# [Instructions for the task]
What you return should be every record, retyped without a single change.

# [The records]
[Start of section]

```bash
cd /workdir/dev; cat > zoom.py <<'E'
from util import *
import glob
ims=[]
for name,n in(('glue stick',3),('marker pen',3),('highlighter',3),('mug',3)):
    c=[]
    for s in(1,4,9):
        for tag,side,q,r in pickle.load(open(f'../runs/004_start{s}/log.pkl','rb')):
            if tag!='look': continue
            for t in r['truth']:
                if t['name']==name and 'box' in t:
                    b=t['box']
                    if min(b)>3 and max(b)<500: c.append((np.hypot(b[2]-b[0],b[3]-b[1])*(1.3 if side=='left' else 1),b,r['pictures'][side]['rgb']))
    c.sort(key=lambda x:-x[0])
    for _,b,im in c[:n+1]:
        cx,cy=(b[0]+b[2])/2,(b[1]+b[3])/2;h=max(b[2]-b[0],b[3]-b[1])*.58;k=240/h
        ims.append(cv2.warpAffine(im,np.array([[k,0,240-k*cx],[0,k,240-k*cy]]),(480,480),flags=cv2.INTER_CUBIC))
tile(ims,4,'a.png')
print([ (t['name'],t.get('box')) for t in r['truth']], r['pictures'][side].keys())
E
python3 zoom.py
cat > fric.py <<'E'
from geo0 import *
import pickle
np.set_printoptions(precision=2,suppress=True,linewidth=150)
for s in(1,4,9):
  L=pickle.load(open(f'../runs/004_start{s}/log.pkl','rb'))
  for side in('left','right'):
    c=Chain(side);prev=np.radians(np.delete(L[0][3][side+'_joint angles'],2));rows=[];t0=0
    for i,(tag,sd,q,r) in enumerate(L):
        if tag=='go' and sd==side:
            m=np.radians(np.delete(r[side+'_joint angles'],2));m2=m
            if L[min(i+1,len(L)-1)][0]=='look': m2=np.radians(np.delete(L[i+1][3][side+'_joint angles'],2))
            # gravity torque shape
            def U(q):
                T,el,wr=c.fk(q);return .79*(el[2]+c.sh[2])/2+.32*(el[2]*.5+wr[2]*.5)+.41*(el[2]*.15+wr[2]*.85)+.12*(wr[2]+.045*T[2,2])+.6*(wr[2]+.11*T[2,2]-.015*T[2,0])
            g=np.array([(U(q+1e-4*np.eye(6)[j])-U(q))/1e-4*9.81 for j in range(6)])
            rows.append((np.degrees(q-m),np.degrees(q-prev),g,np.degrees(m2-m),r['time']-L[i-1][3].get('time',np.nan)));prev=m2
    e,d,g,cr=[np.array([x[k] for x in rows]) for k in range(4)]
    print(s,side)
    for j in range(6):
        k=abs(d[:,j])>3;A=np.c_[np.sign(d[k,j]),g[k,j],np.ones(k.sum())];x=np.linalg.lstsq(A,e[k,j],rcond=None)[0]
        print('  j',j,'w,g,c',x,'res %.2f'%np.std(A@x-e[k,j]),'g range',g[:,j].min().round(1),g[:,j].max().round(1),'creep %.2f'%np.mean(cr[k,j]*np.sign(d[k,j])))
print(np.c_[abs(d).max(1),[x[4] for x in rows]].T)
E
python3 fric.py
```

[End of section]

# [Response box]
```bash
cd /workdir/dev; cat > zoom.py <<'E'
from util import *
import glob
ims=[]
for name,n in(('glue stick',3),('marker pen',3),('highlighter',3),('mug',3)):
    c=[]
    for s in(1,4,9):
        for tag,side,q,r in pickle.load(open(f'../runs/004_start{s}/log.pkl','rb')):
            if tag!='look': continue
            for t in r['truth']:
                if t['name']==name and 'box' in t:
                    b=t['box']
                    if min(b)>3 and max(b)<500: c.append((np.hypot(b[2]-b[0],b[3]-b[1])*(1.3 if side=='left' else 1),b,r['pictures'][side]['rgb']))
    c.sort(key=lambda x:-x[0])
    for _,b,im in c[:n+1]:
        cx,cy=(b[0]+b[2])/2,(b[1]+b[3])/2;h=max(b[2]-b[0],b[3]-b[1])*.58;k=240/h
        ims.append(cv2.warpAffine(im,np.array([[k,0,240-k*cx],[0,k,240-k*cy]]),(480,480),flags=cv2.INTER_CUBIC))
tile(ims,4,'a.png')
print([ (t['name'],t.get('box')) for t in r['truth']], r['pictures'][side].keys())
E
python3 zoom.py
cat > fric.py <<'E'
from geo0 import *
import pickle
np.set_printoptions(precision=2,suppress=True,linewidth=150)
for s in(1,4,9):
  L=pickle.load(open(f'../runs/004_start{s}/log.pkl','rb'))
  for side in('left','right'):
    c=Chain(side);prev=np.radians(np.delete(L[0][3][side+'_joint angles'],2));rows=[];t0=0
    for i,(tag,sd,q,r) in enumerate(L):
        if tag=='go' and sd==side:
            m=np.radians(np.delete(r[side+'_joint angles'],2));m2=m
            if L[min(i+1,len(L)-1)][0]=='look': m2=np.radians(np.delete(L[i+1][3][side+'_joint angles'],2))
            # gravity torque shape
            def U(q):
                T,el,wr=c.fk(q);return .79*(el[2]+c.sh[2])/2+.32*(el[2]*.5+wr[2]*.5)+.41*(el[2]*.15+wr[2]*.85)+.12*(wr[2]+.045*T[2,2])+.6*(wr[2]+.11*T[2,2]-.015*T[2,0])
            g=np.array([(U(q+1e-4*np.eye(6)[j])-U(q))/1e-4*9.81 for j in range(6)])
            rows.append((np.degrees(q-m),np.degrees(q-prev),g,np.degrees(m2-m),r['time']-L[i-1][3].get('time',np.nan)));prev=m2
    e,d,g,cr=[np.array([x[k] for x in rows]) for k in range(4)]
    print(s,side)
    for j in range(6):
        k=abs(d[:,j])>3;A=np.c_[np.sign(d[k,j]),g[k,j],np.ones(k.sum())];x=np.linalg.lstsq(A,e[k,j],rcond=None)[0]
        print('  j',j,'w,g,c',x,'res %.2f'%np.std(A@x-e[k,j]),'g range',g[:,j].min().round(1),g[:,j].max().round(1),'creep %.2f'%np.mean(cr[k,j]*np.sign(d[k,j])))
print(np.c_[abs(d).max(1),[x[4] for x in rows]].T)
E
python3 fric.py
```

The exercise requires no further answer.